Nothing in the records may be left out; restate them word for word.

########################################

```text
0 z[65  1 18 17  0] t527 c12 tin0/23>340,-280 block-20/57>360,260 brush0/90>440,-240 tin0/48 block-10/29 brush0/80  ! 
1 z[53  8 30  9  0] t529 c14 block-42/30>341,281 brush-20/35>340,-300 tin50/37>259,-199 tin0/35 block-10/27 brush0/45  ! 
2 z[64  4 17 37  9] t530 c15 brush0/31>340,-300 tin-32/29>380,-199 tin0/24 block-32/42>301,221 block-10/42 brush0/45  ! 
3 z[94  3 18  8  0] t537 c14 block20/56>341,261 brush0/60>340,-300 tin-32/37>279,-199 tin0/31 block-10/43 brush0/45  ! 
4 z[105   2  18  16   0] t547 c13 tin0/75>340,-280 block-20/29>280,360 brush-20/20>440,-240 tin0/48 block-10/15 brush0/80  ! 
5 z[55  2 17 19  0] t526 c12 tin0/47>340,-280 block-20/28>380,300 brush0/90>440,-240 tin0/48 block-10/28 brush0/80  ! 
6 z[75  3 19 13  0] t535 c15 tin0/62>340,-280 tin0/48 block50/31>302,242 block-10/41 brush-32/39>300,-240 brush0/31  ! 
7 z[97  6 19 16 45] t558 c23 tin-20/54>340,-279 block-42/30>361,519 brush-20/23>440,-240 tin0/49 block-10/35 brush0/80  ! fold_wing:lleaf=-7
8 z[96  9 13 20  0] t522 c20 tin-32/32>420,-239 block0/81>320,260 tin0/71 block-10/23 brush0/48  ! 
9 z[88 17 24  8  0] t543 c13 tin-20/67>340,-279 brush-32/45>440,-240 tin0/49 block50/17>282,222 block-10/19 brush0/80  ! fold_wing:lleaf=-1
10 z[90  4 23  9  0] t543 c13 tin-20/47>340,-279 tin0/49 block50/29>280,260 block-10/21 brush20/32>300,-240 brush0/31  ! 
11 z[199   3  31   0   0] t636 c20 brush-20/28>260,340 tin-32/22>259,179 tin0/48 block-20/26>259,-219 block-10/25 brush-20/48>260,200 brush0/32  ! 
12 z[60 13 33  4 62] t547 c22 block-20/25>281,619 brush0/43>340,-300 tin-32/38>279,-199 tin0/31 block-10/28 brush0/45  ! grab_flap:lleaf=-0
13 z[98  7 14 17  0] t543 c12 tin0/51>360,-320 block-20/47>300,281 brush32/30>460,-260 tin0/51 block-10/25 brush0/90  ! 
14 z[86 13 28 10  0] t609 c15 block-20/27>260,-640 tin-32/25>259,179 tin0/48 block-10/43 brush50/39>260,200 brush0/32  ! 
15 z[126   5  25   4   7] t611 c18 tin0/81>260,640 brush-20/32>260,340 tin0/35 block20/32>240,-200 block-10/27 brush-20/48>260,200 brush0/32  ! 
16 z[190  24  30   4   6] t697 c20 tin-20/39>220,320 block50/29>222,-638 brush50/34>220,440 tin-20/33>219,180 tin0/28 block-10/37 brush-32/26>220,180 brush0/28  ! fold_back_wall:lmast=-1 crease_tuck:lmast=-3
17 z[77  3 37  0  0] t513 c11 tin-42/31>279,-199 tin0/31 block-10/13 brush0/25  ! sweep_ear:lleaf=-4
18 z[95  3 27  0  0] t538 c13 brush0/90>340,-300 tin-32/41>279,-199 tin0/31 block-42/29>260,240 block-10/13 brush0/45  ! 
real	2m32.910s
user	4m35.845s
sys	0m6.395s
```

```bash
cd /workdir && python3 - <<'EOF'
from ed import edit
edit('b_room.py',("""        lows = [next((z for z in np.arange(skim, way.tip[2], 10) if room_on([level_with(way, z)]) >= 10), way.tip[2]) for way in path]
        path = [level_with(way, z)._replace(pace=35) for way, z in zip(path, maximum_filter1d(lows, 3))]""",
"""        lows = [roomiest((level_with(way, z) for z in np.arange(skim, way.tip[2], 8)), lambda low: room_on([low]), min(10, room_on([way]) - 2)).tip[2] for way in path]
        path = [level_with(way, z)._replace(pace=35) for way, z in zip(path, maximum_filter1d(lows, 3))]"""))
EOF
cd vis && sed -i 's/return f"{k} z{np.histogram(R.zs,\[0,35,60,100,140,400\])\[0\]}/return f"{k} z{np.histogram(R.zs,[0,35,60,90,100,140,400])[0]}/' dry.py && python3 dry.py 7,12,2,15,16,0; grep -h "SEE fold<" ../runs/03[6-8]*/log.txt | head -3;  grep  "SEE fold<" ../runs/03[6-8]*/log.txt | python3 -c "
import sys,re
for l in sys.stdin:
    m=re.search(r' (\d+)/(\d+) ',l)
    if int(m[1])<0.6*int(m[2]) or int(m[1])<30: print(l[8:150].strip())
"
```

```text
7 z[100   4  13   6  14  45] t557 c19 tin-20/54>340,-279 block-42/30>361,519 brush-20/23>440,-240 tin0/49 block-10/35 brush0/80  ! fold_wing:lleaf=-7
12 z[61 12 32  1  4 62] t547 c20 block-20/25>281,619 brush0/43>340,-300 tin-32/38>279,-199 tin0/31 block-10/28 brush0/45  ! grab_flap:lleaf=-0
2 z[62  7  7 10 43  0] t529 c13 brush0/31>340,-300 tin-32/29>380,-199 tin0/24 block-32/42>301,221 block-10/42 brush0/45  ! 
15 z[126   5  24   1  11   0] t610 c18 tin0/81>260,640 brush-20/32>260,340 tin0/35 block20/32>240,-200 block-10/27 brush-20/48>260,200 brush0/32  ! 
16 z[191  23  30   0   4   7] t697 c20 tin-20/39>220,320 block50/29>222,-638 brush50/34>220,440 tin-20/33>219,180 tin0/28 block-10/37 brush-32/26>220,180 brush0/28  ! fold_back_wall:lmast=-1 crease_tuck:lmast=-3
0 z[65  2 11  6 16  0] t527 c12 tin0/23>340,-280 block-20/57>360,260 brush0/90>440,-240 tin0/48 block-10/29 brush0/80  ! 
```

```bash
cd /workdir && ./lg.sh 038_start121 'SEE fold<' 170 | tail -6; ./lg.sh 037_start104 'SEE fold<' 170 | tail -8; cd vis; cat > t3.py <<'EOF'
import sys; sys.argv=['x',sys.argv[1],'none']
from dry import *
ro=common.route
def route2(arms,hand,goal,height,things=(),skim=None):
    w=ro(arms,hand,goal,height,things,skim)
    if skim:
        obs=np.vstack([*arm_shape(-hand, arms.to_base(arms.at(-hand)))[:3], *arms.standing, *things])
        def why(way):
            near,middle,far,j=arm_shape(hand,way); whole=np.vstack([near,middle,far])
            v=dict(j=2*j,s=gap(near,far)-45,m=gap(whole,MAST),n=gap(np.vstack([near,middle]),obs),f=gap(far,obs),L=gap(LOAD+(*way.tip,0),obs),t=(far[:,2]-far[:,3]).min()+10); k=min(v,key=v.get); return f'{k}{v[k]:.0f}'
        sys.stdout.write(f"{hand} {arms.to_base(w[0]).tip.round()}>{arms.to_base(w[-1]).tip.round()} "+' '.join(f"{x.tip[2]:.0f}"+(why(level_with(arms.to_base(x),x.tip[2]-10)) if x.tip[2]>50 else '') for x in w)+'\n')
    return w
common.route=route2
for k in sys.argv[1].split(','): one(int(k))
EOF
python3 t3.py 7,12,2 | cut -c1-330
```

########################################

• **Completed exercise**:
```text
0 z[65  1 18 17  0] t527 c12 tin0/23>340,-280 block-20/57>360,260 brush0/90>440,-240 tin0/48 block-10/29 brush0/80  ! 
1 z[53  8 30  9  0] t529 c14 block-42/30>341,281 brush-20/35>340,-300 tin50/37>259,-199 tin0/35 block-10/27 brush0/45  ! 
2 z[64  4 17 37  9] t530 c15 brush0/31>340,-300 tin-32/29>380,-199 tin0/24 block-32/42>301,221 block-10/42 brush0/45  ! 
3 z[94  3 18  8  0] t537 c14 block20/56>341,261 brush0/60>340,-300 tin-32/37>279,-199 tin0/31 block-10/43 brush0/45  ! 
4 z[105   2  18  16   0] t547 c13 tin0/75>340,-280 block-20/29>280,360 brush-20/20>440,-240 tin0/48 block-10/15 brush0/80  ! 
5 z[55  2 17 19  0] t526 c12 tin0/47>340,-280 block-20/28>380,300 brush0/90>440,-240 tin0/48 block-10/28 brush0/80  ! 
6 z[75  3 19 13  0] t535 c15 tin0/62>340,-280 tin0/48 block50/31>302,242 block-10/41 brush-32/39>300,-240 brush0/31  ! 
7 z[97  6 19 16 45] t558 c23 tin-20/54>340,-279 block-42/30>361,519 brush-20/23>440,-240 tin0/49 block-10/35 brush0/80  ! fold_wing:lleaf=-7
8 z[96  9 13 20  0] t522 c20 tin-32/32>420,-239 block0/81>320,260 tin0/71 block-10/23 brush0/48  ! 
9 z[88 17 24  8  0] t543 c13 tin-20/67>340,-279 brush-32/45>440,-240 tin0/49 block50/17>282,222 block-10/19 brush0/80  ! fold_wing:lleaf=-1
10 z[90  4 23  9  0] t543 c13 tin-20/47>340,-279 tin0/49 block50/29>280,260 block-10/21 brush20/32>300,-240 brush0/31  ! 
11 z[199   3  31   0   0] t636 c20 brush-20/28>260,340 tin-32/22>259,179 tin0/48 block-20/26>259,-219 block-10/25 brush-20/48>260,200 brush0/32  ! 
12 z[60 13 33  4 62] t547 c22 block-20/25>281,619 brush0/43>340,-300 tin-32/38>279,-199 tin0/31 block-10/28 brush0/45  ! grab_flap:lleaf=-0
13 z[98  7 14 17  0] t543 c12 tin0/51>360,-320 block-20/47>300,281 brush32/30>460,-260 tin0/51 block-10/25 brush0/90  ! 
14 z[86 13 28 10  0] t609 c15 block-20/27>260,-640 tin-32/25>259,179 tin0/48 block-10/43 brush50/39>260,200 brush0/32  ! 
15 z[126   5  25   4   7] t611 c18 tin0/81>260,640 brush-20/32>260,340 tin0/35 block20/32>240,-200 block-10/27 brush-20/48>260,200 brush0/32  ! 
16 z[190  24  30   4   6] t697 c20 tin-20/39>220,320 block50/29>222,-638 brush50/34>220,440 tin-20/33>219,180 tin0/28 block-10/37 brush-32/26>220,180 brush0/28  ! fold_back_wall:lmast=-1 crease_tuck:lmast=-3
17 z[77  3 37  0  0] t513 c11 tin-42/31>279,-199 tin0/31 block-10/13 brush0/25  ! sweep_ear:lleaf=-4
18 z[95  3 27  0  0] t538 c13 brush0/90>340,-300 tin-32/41>279,-199 tin0/31 block-42/29>260,240 block-10/13 brush0/45  ! 
real	2m32.910s
user	4m35.845s
sys	0m6.395s
```

```bash
cd /workdir && python3 - <<'EOF'
from ed import edit
edit('b_room.py',("""        lows = [next((z for z in np.arange(skim, way.tip[2], 10) if room_on([level_with(way, z)]) >= 10), way.tip[2]) for way in path]
        path = [level_with(way, z)._replace(pace=35) for way, z in zip(path, maximum_filter1d(lows, 3))]""",
"""        lows = [roomiest((level_with(way, z) for z in np.arange(skim, way.tip[2], 8)), lambda low: room_on([low]), min(10, room_on([way]) - 2)).tip[2] for way in path]
        path = [level_with(way, z)._replace(pace=35) for way, z in zip(path, maximum_filter1d(lows, 3))]"""))
EOF
cd vis && sed -i 's/return f"{k} z{np.histogram(R.zs,\[0,35,60,100,140,400\])\[0\]}/return f"{k} z{np.histogram(R.zs,[0,35,60,90,100,140,400])[0]}/' dry.py && python3 dry.py 7,12,2,15,16,0; grep -h "SEE fold<" ../runs/03[6-8]*/log.txt | head -3;  grep  "SEE fold<" ../runs/03[6-8]*/log.txt | python3 -c "
import sys,re
for l in sys.stdin:
    m=re.search(r' (\d+)/(\d+) ',l)
    if int(m[1])<0.6*int(m[2]) or int(m[1])<30: print(l[8:150].strip())
"
```

```text
7 z[100   4  13   6  14  45] t557 c19 tin-20/54>340,-279 block-42/30>361,519 brush-20/23>440,-240 tin0/49 block-10/35 brush0/80  ! fold_wing:lleaf=-7
12 z[61 12 32  1  4 62] t547 c20 block-20/25>281,619 brush0/43>340,-300 tin-32/38>279,-199 tin0/31 block-10/28 brush0/45  ! grab_flap:lleaf=-0
2 z[62  7  7 10 43  0] t529 c13 brush0/31>340,-300 tin-32/29>380,-199 tin0/24 block-32/42>301,221 block-10/42 brush0/45  ! 
15 z[126   5  24   1  11   0] t610 c18 tin0/81>260,640 brush-20/32>260,340 tin0/35 block20/32>240,-200 block-10/27 brush-20/48>260,200 brush0/32  ! 
16 z[191  23  30   0   4   7] t697 c20 tin-20/39>220,320 block50/29>222,-638 brush50/34>220,440 tin-20/33>219,180 tin0/28 block-10/37 brush-32/26>220,180 brush0/28  ! fold_back_wall:lmast=-1 crease_tuck:lmast=-3
0 z[65  2 11  6 16  0] t527 c12 tin0/23>340,-280 block-20/57>360,260 brush0/90>440,-240 tin0/48 block-10/29 brush0/80  ! 
```

```bash
cd /workdir && ./lg.sh 038_start121 'SEE fold<' 170 | tail -6; ./lg.sh 037_start104 'SEE fold<' 170 | tail -8; cd vis; cat > t3.py <<'EOF'
import sys; sys.argv=['x',sys.argv[1],'none']
from dry import *
ro=common.route
def route2(arms,hand,goal,height,things=(),skim=None):
    w=ro(arms,hand,goal,height,things,skim)
    if skim:
        obs=np.vstack([*arm_shape(-hand, arms.to_base(arms.at(-hand)))[:3], *arms.standing, *things])
        def why(way):
            near,middle,far,j=arm_shape(hand,way); whole=np.vstack([near,middle,far])
            v=dict(j=2*j,s=gap(near,far)-45,m=gap(whole,MAST),n=gap(np.vstack([near,middle]),obs),f=gap(far,obs),L=gap(LOAD+(*way.tip,0),obs),t=(far[:,2]-far[:,3]).min()+10); k=min(v,key=v.get); return f'{k}{v[k]:.0f}'
        sys.stdout.write(f"{hand} {arms.to_base(w[0]).tip.round()}>{arms.to_base(w[-1]).tip.round()} "+' '.join(f"{x.tip[2]:.0f}"+(why(level_with(arms.to_base(x),x.tip[2]-10)) if x.tip[2]>50 else '') for x in w)+'\n')
    return w
common.route=route2
for k in sys.argv[1].split(','): one(int(k))
EOF
python3 t3.py 7,12,2 | cut -c1-330
```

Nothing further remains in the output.